15
『優香、なんか嬉しいよ。俺らの気持ち分かってくれる人間、いねぇもんな』
「そう?みんな一生懸命看護してるのよ」
『優香は俺らのマドンナだ。俺、退院したら宣伝しちゃう。この病院サイコーってね!』
「うふふっ、チョコ、まじで?」
どうやって宣伝するのよ。
パソコンも携帯電話も使えないでしょう。文字だって書けないくせに。
でも、その気持ちが嬉しい。
でも宣伝は不要かも。
最近、迷い猫が増えた気がする。
しかも野良猫ではなく、シャムやアメリカショートヘア。飼い主がいるならすぐに見つかるはずなのに、未だに見つからないんだ。
私は動物達の声が聞こえることが、嬉しかった。
一年前を思い出し、懐かしい気持ちでいっぱいになった。
――矢吹君のことを、思い出したんだ。
かめなしさんの姿が見えるという不思議な体験をした日に、矢吹君と出逢った。
出逢いはナンパだったけど……。
でも、付き合っているうちに、私は本気で矢吹君に恋をした。
――『優香……元気でな。何年掛かるかわからないけど、ちゃんとケジメをつけてまた逢いに来るよ。俺、やっぱり……優香のことが好きだから』
矢吹君の甘い嘘に騙されちゃった。
――『優香、さよなら。必ず、逢いに来るよ。じゃあな』
だって、矢吹君はまだ来てくれない。
もう二度と……
逢うことはないのかもしれない。
でも……
私は逢えると、信じてる。
矢吹君の事を考えながら、ケージを掃除する。
家に帰ったら、人間の姿をしたかめなしさんにも逢えるのかな。
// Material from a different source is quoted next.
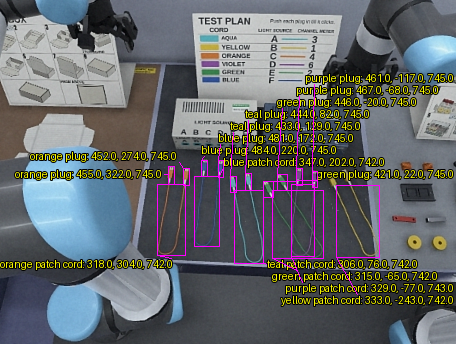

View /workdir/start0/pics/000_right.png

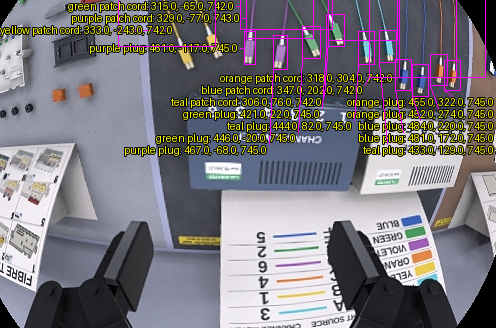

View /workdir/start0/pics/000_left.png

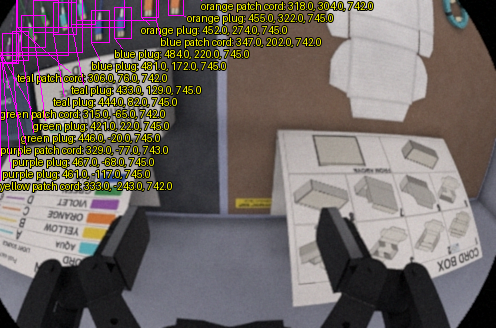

楽しみだな。
今日は一日中、動物達の声が聞こえて騒々しくて、いつもの二倍忙しい気がした。
ベタベタ抱き着いて、過保護にしている飼い主に『よせよっ!うざいんだよ』って、暴言を吐いてる犬や猫が沢山いたから笑えたよ。
「上原さん、なに笑ってるの」って、越谷婦長には叱られたけど。
一日の仕事を終え、入院している動物達に挨拶をする。
「また明日ね」
『優香、また明日な』
病院の三階は先生の居住空間。
だから、何の心配もいらない。
安心して休んでね。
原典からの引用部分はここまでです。